Otra vez la desconfianza. Sin un crecimiento de la actividad y del poder de compra de los argentinos, ninguna reforma laboral cambiará significativamente el nivel de empleo en el país.
La desconfianza es muy fuerte también en el mundo sindical. El proyecto es una amenaza el poder de los gremios limitando el derecho a huelga y dejaría de ser obligatorio para los empleadores retener el pago de la cuota sindical y de los aportes solidarios. Se busca también eliminar el concepto de ultraactividad de los convenios colectivos para allanar el camino a que prevalezcan los acuerdos por empresa por sobre los que pacte el gremio principal de la actividad, como sucede en la actualidad.

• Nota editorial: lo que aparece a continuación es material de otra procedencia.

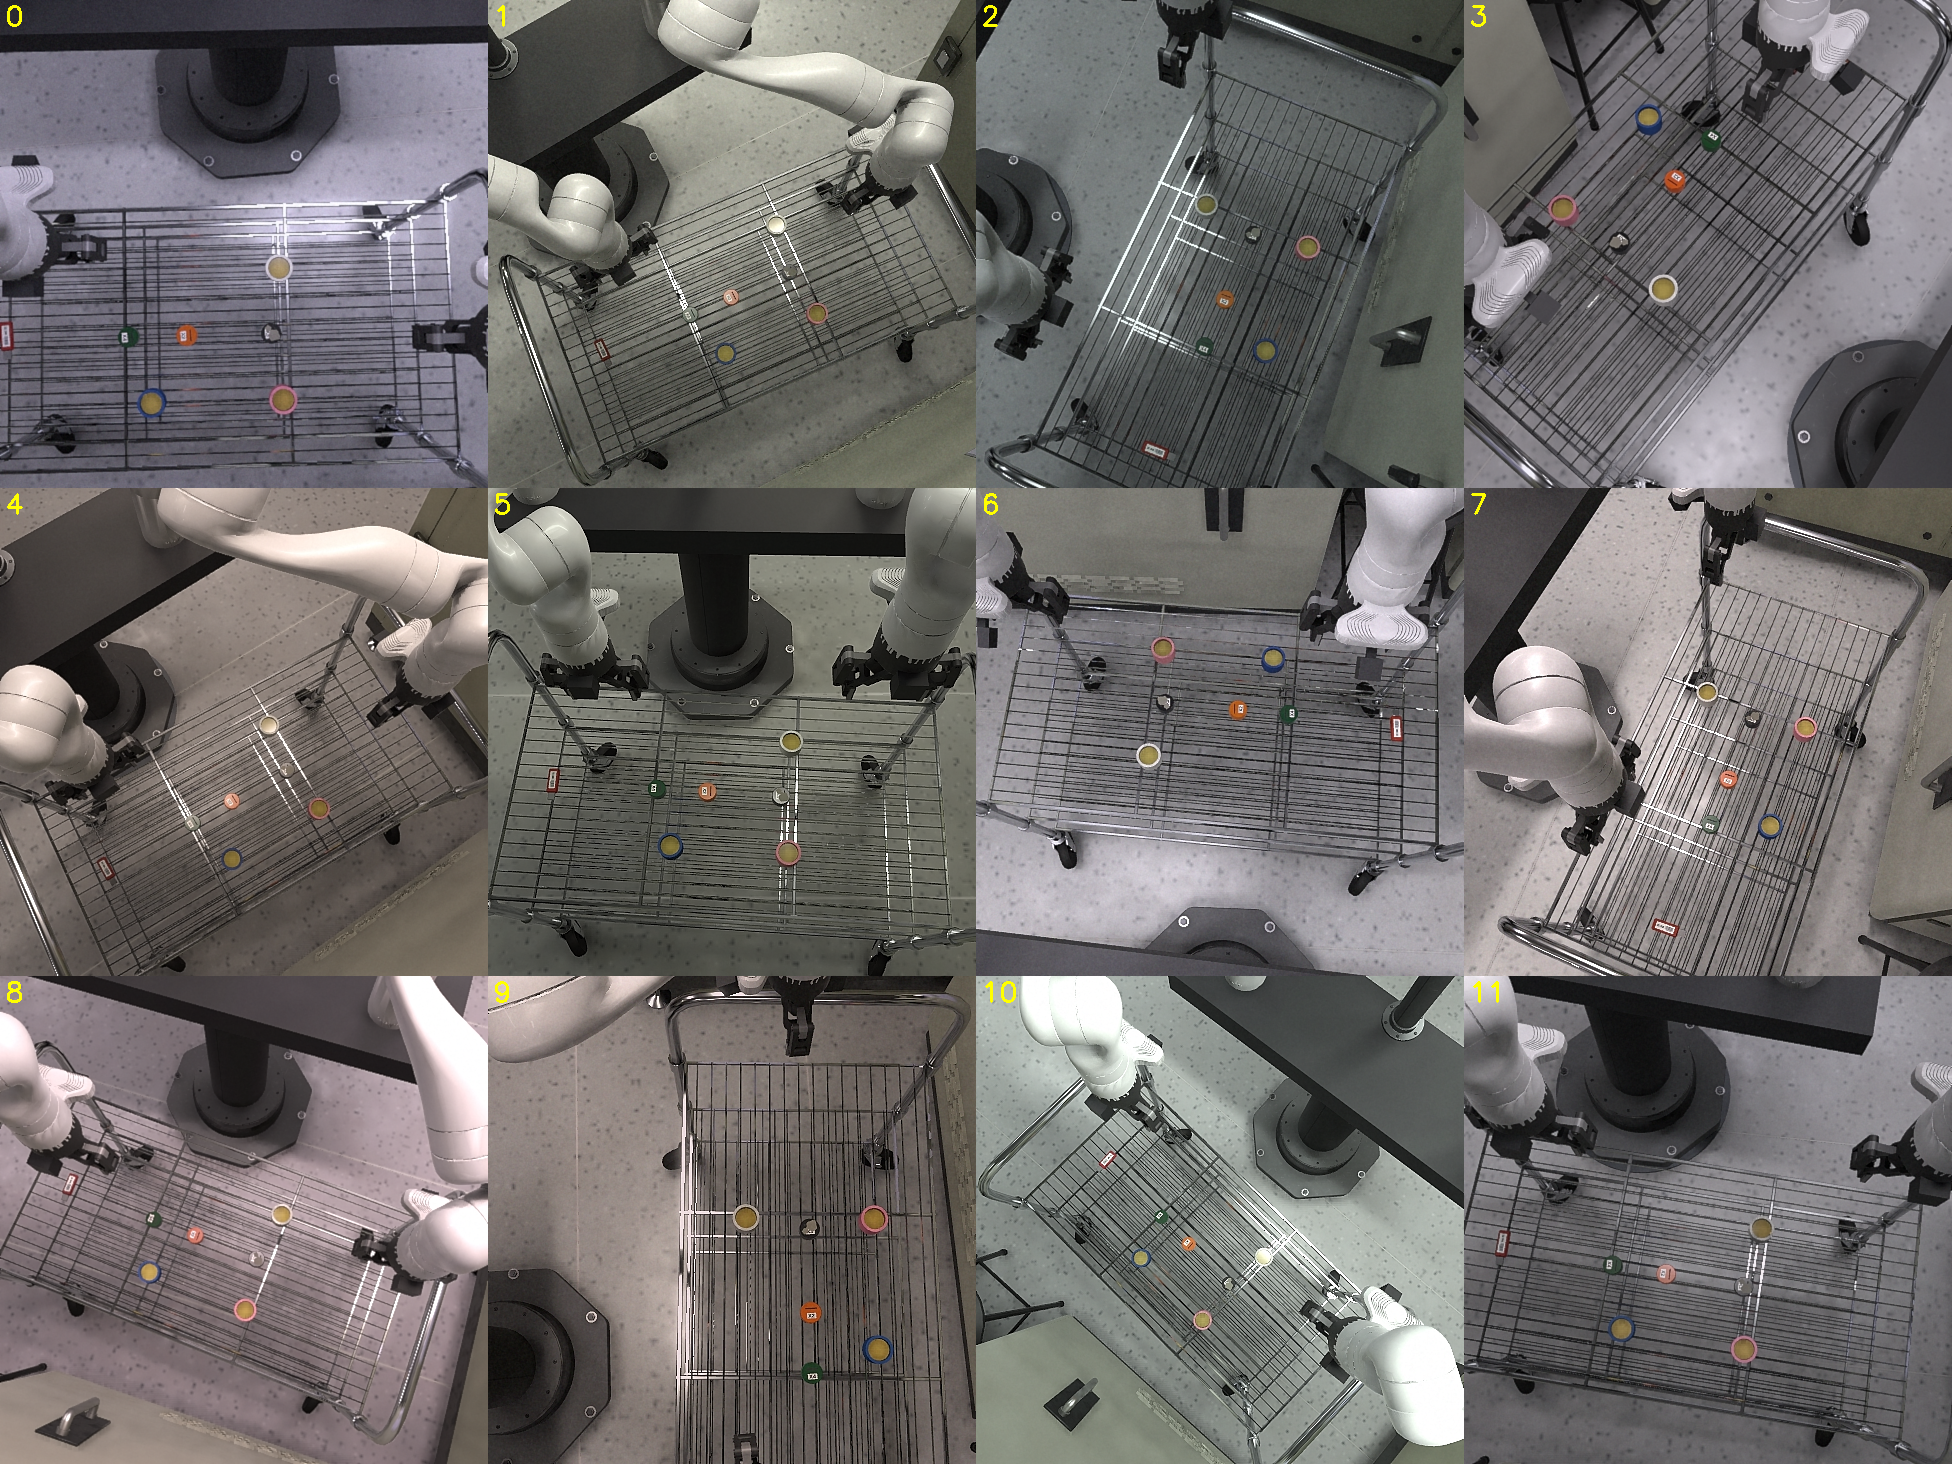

La CGT no irá, por ahora, al paro. Marchará con fuerza este miércoles al Congreso cuando el Senado trate la reforma. Por lo general, en las marchas de la CGT no hay incidentes ni choques con las fuerzas de seguridad. Pero nunca se sabe.
¿Cómo afectará tanta desconfianza a Javier Milei? Parte de la respuesta estará en el tiempo que se tarde en cumplir -o no- sus promesas sobre inflación y empleo.